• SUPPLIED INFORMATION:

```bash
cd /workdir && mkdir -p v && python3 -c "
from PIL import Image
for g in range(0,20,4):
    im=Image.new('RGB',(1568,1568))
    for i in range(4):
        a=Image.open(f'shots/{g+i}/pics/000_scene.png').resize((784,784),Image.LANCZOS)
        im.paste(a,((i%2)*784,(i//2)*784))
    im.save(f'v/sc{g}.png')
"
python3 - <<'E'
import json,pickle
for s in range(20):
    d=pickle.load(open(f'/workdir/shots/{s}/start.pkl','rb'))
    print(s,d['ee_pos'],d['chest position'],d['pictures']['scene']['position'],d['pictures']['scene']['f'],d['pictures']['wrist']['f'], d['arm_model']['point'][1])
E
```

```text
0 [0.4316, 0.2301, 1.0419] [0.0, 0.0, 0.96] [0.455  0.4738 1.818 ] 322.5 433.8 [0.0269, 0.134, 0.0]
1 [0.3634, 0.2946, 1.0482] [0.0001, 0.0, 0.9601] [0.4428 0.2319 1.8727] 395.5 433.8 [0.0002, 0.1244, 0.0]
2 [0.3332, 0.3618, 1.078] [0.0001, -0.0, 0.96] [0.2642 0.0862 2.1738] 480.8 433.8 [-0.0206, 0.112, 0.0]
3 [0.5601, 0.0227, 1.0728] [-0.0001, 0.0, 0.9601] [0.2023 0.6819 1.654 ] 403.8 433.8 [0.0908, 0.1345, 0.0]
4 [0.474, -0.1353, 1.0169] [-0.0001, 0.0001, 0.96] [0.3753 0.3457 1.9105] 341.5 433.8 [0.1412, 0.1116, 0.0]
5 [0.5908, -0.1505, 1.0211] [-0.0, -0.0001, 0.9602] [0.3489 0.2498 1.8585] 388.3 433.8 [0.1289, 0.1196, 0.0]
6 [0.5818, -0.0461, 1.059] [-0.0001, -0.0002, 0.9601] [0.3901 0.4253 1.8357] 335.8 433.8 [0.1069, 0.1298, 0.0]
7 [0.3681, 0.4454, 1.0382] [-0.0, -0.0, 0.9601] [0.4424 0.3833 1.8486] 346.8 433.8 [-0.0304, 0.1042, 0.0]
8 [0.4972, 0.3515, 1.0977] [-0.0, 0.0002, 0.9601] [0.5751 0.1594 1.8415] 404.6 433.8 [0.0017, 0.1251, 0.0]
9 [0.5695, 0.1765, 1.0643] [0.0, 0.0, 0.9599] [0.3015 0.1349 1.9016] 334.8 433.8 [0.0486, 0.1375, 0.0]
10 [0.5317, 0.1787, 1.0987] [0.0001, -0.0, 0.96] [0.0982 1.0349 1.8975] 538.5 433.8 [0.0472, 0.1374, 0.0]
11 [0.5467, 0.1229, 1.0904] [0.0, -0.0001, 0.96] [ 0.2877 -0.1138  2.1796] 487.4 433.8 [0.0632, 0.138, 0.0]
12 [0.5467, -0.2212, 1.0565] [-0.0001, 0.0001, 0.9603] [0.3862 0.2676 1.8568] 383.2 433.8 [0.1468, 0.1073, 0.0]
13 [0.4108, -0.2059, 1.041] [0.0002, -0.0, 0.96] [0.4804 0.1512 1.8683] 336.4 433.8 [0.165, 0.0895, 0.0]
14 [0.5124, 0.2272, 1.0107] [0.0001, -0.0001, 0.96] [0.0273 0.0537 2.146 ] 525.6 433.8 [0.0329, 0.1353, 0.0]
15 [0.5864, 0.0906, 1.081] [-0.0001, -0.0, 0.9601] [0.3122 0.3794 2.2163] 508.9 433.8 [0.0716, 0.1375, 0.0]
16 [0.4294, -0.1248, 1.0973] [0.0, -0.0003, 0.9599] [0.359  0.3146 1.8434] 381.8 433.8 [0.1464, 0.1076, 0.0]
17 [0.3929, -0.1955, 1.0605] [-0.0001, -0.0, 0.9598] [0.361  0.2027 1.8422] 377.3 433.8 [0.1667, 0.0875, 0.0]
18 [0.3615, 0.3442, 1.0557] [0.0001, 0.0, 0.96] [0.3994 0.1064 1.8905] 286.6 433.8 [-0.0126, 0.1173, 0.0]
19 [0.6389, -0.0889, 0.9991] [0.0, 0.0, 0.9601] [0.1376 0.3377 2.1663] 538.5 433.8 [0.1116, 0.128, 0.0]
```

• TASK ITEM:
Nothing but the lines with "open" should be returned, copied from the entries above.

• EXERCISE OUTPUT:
        a=Image.open(f'shots/{g+i}/pics/000_scene.png').resize((784,784),Image.LANCZOS)
    d=pickle.load(open(f'/workdir/shots/{s}/start.pkl','rb'))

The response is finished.